Yamamoto's poor pace was part of a wider theme for all the Bridgestone runners, as worsening weather conditions titled the race in favour of the two Michelin-shod Nissan GT-Rs and Nakajima’s Dunlop-shod Honda NSX-GT.

Given that eight of the 15 GT500 cars run on Bridgestone tyres, it was indeed a surprise to see no representation from the Japanese tyre manufacturer on the podium - although Kunimitsu appeared to struggle far more than its fellow Bridgestone-equipped teams.

#1 Team Kunimitsu Honda NSX-GT: Jenson Button, Naoki Yamamoto

#1 Team Kunimitsu Honda NSX-GT: Jenson Button, Naoki Yamamoto

Photo by: Masahide Kamio

Explaining the strategic gamble that possibly cost Kunimitsu its first victory of 2019, Yamamoto said: “We opted for new hard wet tyre when the amount of water [on track] was high, but I was unable to warm up the tyre.

“After that, it was difficult to stay on the track due to the slow pace, so I changed to a soft wet tyre. However, there was only a new [not scrubbed] tyre available and it didn't warm up until the end.

“However, there are some drivers who used the tyres well, so I don’t think it was just a tyre problem.
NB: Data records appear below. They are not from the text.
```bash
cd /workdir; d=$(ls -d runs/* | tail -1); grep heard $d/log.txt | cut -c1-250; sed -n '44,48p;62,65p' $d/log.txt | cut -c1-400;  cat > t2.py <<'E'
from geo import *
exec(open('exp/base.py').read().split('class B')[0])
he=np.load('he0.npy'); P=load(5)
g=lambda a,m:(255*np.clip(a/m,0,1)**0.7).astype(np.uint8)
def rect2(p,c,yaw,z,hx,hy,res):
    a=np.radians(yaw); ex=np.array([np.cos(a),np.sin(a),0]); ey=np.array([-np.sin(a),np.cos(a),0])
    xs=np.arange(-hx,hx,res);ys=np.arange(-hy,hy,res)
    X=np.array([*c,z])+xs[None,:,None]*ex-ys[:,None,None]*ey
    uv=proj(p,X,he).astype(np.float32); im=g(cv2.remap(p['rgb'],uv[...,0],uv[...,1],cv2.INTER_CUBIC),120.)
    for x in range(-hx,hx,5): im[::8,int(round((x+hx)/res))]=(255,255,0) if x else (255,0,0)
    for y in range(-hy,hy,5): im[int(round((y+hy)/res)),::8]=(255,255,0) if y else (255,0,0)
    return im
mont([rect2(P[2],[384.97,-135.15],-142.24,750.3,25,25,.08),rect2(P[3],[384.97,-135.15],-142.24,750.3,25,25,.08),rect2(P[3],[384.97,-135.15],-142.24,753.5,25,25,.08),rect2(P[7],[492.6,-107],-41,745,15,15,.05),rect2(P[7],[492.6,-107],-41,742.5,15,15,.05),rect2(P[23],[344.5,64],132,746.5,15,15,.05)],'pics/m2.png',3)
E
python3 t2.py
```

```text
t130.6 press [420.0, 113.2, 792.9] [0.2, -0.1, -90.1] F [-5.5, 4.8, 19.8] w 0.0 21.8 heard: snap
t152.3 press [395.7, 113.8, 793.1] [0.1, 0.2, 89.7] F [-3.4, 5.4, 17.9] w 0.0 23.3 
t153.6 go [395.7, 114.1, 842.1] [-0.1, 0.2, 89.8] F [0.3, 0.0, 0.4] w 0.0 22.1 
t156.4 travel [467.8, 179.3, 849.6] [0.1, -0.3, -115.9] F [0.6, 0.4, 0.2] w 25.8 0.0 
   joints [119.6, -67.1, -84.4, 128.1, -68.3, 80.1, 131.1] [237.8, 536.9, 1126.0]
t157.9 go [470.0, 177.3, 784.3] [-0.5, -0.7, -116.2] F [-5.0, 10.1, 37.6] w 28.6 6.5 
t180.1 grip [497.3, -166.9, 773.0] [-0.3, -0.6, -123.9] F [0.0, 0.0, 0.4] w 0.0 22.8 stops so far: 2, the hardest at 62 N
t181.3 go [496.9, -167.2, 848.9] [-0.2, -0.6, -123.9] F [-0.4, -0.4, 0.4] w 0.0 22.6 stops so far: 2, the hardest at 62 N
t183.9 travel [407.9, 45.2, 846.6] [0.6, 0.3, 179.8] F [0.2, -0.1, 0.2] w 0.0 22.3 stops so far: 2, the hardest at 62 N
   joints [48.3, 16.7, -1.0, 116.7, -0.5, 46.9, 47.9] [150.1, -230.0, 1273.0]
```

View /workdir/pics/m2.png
More than anything, I think JB [Button] did a good stint and managed first place well - something I wasn’t able to.”


Button and Yamamoto eventually finished eighth, leaving them 38 points off championship leaders Kazuya Oshima and Kenta Yamashita of the LeMans Lexus team.

With only 21 points on offer at the Motegi finale, Sugo officially marked the final blow in their bid to defend the title.

Had Yamamoto held on to win, back-to-back titles for he and Button could still have been in the offing, even though the chances of overhauling the lead Lexus crews in the season finale at Motegi would have been slim.

Kunimitsu's failure to capitalise on its early strong position at Sugo means that only three crews can mathematically win the title in November - and none of them are Hondas.